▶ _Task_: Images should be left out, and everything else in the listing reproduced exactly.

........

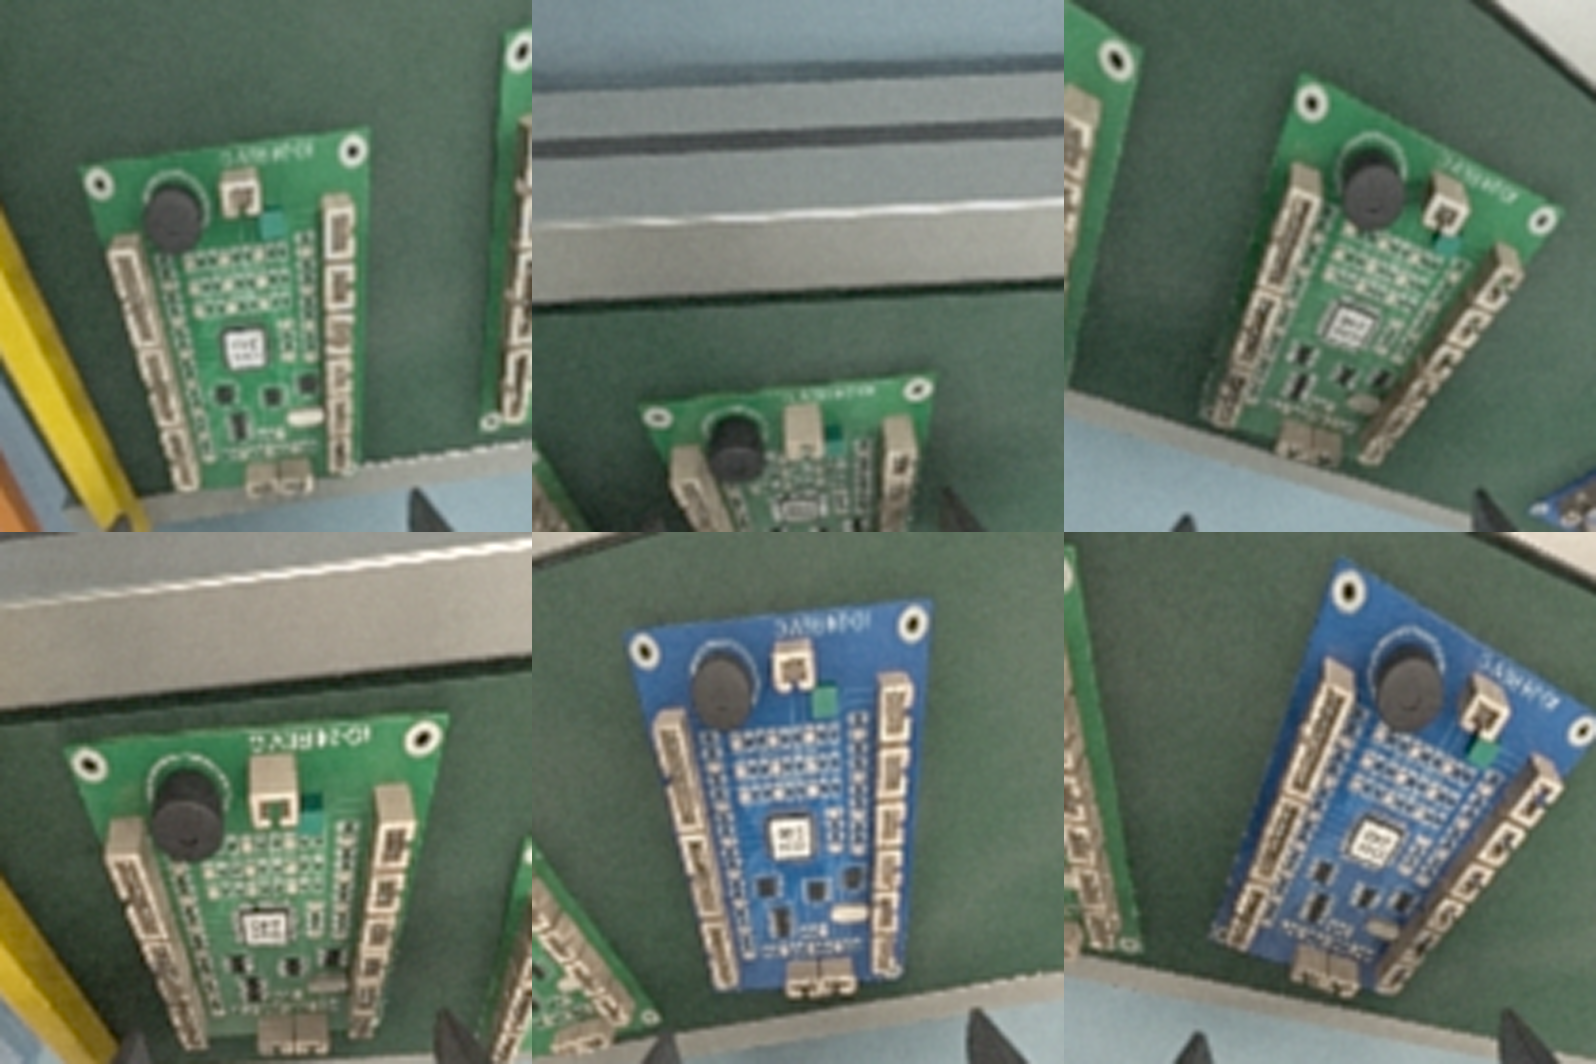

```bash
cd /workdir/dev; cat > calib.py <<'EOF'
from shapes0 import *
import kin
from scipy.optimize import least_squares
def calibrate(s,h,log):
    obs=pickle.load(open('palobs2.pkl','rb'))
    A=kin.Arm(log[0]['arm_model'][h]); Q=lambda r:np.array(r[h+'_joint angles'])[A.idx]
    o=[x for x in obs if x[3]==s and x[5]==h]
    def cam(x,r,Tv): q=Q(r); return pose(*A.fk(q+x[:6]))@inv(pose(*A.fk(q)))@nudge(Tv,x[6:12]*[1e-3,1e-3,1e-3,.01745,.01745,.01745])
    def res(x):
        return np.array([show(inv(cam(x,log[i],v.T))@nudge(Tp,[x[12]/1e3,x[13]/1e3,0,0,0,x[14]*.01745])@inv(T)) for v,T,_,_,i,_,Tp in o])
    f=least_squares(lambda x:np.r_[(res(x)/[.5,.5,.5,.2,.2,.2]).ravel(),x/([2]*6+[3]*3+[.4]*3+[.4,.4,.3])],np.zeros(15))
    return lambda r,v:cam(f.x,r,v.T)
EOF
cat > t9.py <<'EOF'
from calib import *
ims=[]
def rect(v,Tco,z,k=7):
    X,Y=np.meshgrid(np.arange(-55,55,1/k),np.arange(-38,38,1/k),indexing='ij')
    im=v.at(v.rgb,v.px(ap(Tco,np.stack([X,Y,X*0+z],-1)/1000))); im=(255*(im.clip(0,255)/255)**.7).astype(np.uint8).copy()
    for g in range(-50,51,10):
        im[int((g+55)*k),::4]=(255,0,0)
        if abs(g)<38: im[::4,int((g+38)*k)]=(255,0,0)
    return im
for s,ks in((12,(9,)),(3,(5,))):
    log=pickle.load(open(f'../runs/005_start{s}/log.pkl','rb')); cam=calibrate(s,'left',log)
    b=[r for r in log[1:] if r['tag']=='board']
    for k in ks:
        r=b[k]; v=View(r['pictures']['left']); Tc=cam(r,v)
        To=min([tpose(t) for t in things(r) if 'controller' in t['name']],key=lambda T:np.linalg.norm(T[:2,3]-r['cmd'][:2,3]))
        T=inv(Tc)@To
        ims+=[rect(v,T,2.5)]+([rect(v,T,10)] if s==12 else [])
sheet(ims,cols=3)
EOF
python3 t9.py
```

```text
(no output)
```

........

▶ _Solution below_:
```bash
cd /workdir/dev; cat > calib.py <<'EOF'
from shapes0 import *
import kin
from scipy.optimize import least_squares
def calibrate(s,h,log):
    obs=pickle.load(open('palobs2.pkl','rb'))
    A=kin.Arm(log[0]['arm_model'][h]); Q=lambda r:np.array(r[h+'_joint angles'])[A.idx]
    o=[x for x in obs if x[3]==s and x[5]==h]
    def cam(x,r,Tv): q=Q(r); return pose(*A.fk(q+x[:6]))@inv(pose(*A.fk(q)))@nudge(Tv,x[6:12]*[1e-3,1e-3,1e-3,.01745,.01745,.01745])
    def res(x):
        return np.array([show(inv(cam(x,log[i],v.T))@nudge(Tp,[x[12]/1e3,x[13]/1e3,0,0,0,x[14]*.01745])@inv(T)) for v,T,_,_,i,_,Tp in o])
    f=least_squares(lambda x:np.r_[(res(x)/[.5,.5,.5,.2,.2,.2]).ravel(),x/([2]*6+[3]*3+[.4]*3+[.4,.4,.3])],np.zeros(15))
    return lambda r,v:cam(f.x,r,v.T)
EOF
cat > t9.py <<'EOF'
from calib import *
ims=[]
def rect(v,Tco,z,k=7):
    X,Y=np.meshgrid(np.arange(-55,55,1/k),np.arange(-38,38,1/k),indexing='ij')
    im=v.at(v.rgb,v.px(ap(Tco,np.stack([X,Y,X*0+z],-1)/1000))); im=(255*(im.clip(0,255)/255)**.7).astype(np.uint8).copy()
    for g in range(-50,51,10):
        im[int((g+55)*k),::4]=(255,0,0)
        if abs(g)<38: im[::4,int((g+38)*k)]=(255,0,0)
    return im
for s,ks in((12,(9,)),(3,(5,))):
    log=pickle.load(open(f'../runs/005_start{s}/log.pkl','rb')); cam=calibrate(s,'left',log)
    b=[r for r in log[1:] if r['tag']=='board']
    for k in ks:
        r=b[k]; v=View(r['pictures']['left']); Tc=cam(r,v)
        To=min([tpose(t) for t in things(r) if 'controller' in t['name']],key=lambda T:np.linalg.norm(T[:2,3]-r['cmd'][:2,3]))
        T=inv(Tc)@To
        ims+=[rect(v,T,2.5)]+([rect(v,T,10)] if s==12 else [])
sheet(ims,cols=3)
EOF
python3 t9.py
```

```text
(no output)
```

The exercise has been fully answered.